Вернувшись, я вылил содержимое баклажки в стоявший на подоконнике электрический чайник, помнивший еще времена царя Гороха, сел за стол, вытащил из ящика бумагу, калькулятор, и принялся за работу. В тот день мне предстояло рассчитать стоимость вала, заявка на изготовление партии которого накануне, ко всеобщей радости, поступила к нам со станкозавода. Ко всеобщей радости потому, что давала надежду на получение зарплаты за март.
— Через две недели майские праздники, — вздохнула Ирочка, наша самая молодая сотрудница, с ярко выраженным кокетством и стремлением к частому разнообразию в нарядах, подкрашивая губы у висевшего на стене зеркала. — Хоть бы что-нибудь дали.
— Да, праздники без денег — и не праздники, — согласилась Клавдия Трофимовна.
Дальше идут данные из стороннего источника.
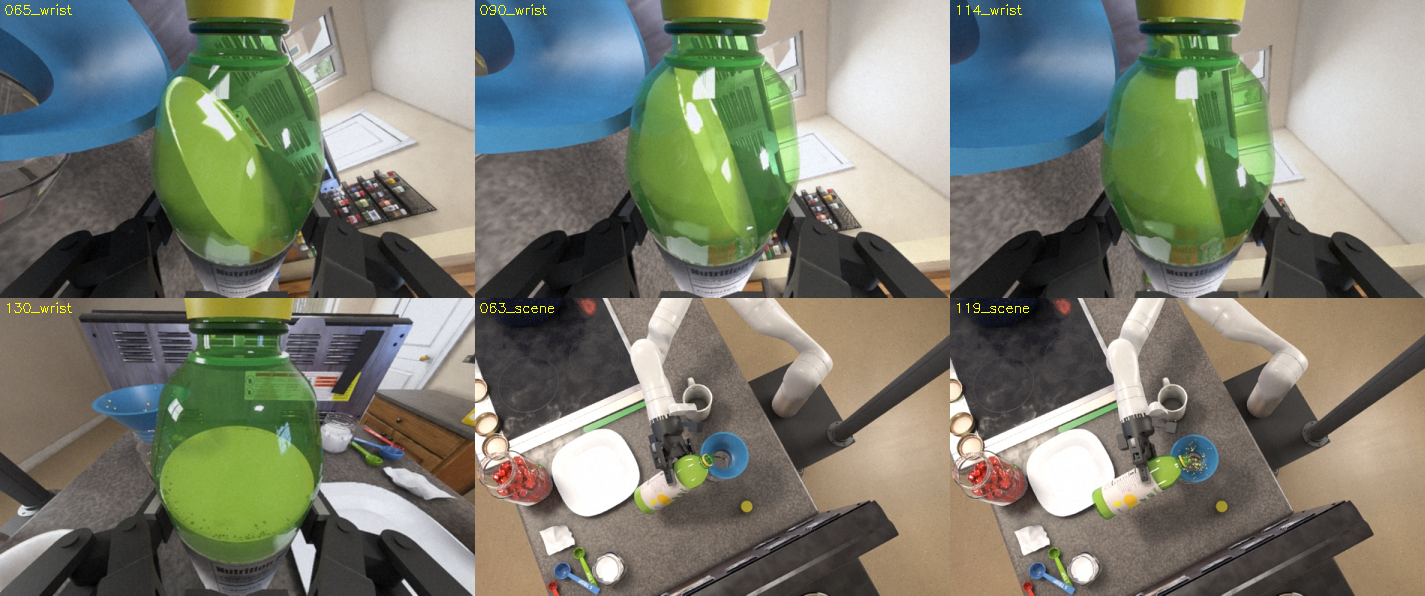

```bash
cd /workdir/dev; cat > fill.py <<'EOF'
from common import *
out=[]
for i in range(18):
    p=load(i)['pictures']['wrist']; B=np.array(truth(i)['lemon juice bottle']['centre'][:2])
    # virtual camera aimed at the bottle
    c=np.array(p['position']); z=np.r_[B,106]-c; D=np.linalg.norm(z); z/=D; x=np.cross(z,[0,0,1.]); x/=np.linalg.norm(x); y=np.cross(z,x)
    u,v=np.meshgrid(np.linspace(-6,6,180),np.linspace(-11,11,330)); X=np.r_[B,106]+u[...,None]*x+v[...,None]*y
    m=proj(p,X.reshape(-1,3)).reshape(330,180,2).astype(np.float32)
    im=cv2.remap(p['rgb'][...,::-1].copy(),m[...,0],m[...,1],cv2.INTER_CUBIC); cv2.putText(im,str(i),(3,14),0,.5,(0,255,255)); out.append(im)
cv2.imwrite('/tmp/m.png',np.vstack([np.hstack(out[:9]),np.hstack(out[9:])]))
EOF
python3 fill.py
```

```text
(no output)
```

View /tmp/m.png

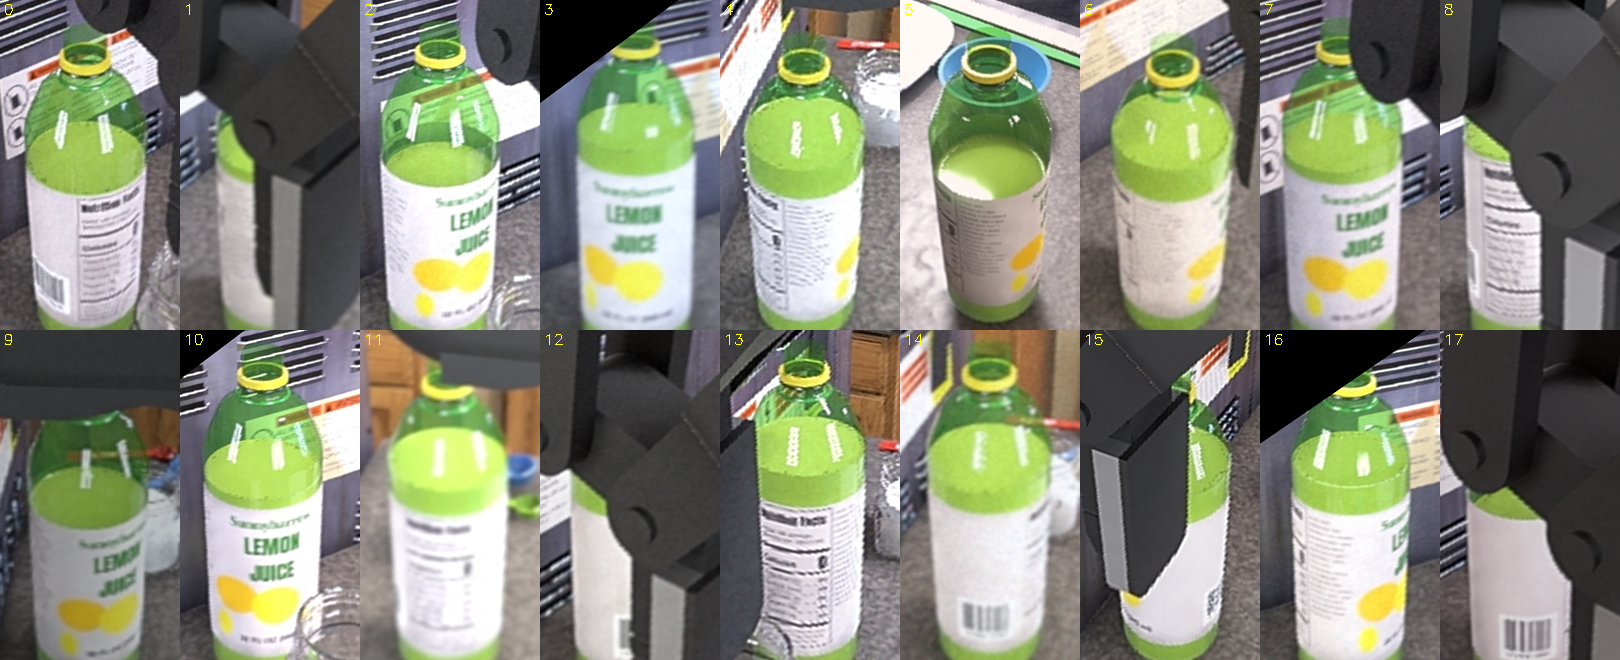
Я ничего не сказал. Я сидел и молча занимался расчетами. К чему эти пустые разговоры? Они зарплату не ускорят. Зачем тогда зря душу бередить? К тому же, с некоторых пор, я старался не открывать рот лишний раз в присутствии любимых сотрудниц. Клавдия Трофимовна и Ирочка были женщинами, а женщины, как известно, любят посплетничать. Им, порой, раз плюнуть отыскать в человеке какие-нибудь недостатки, которых у него отродясь не бывало. Мне уже доводилось попадать в ситуации, когда мои не очень осторожные высказывания перевирались, перекручивались, приукрашивались, и в извращенном виде доводились до сведения руководства. Особенно поусердствовала в этом Клавдия Трофимовна. Это был ее излюбленный способ защищать свое место от возможных посягательств. Сделать потенциального конкурента в глазах руководства дураком — что может быть эффективней? Способ срабатывал. Я до сих пор сидел в должности рядового инженера, а она, несмотря на свой преклонный возраст, — главного специалиста. Разница в наших обязанностях заключалась в том, что я работал, она проверяла, а наша начальница Татьяна Петровна, сидевшая отдельно от нас в соседней каморке, именуемой кабинетом, торжественно относила бумажку со сделанными мной и проверенными Клавдией Трофимовной расчетами на второй этаж, где обитала вся элита нашего завода. Что касается Ирочки, то ей серьезную работу никогда не поручали. И потому, что она ничего не умела. И потому, что она являлась дальней родственницей какого-то городского чиновника, ввиду чего входила в "касту неприкасаемых".
Я продолжал производить расчеты, а Ирочка с Клавдией Трофимовной, завершив макияжные процедуры, занялись поглощением женских романов. Надо же им было что-то делать на работе. При этом книги располагались у них на коленях под столом. На столе же лежали только деловые бумаги. Это на тот случай, чтобы создать видимость занятости, если в отдел вдруг забежит Татьяна Петровна.
Дверь открылась. Ирочка с Клавдией Трофимовной, как по команде, перенесли взгляды с женских романов на чертежи, но тревога оказалась ложной. Это была не наша начальница. Это нас почтил своим визитом Валерий Семенович Наливайко, начальник третьего цеха. К слову, его фамилия с поразительной точностью соответствовала его жизненным интересам. Любезно поздоровавшись с дамами, Валерий Семенович кивнул мне головой, предлагая выйти в коридор. Я с неохотой поднялся с места. Я догадывался, зачем я понадобился начальнику третьего цеха. Валерий Семенович был субъект довольно ушлый. Если принять во внимание, что изготавливать валы для станкозавода предстояло именно третьему цеху, а их стоимость зависела от меня, то можно было безошибочно определить, что его интерес к моей скромной персоне был неслучаен.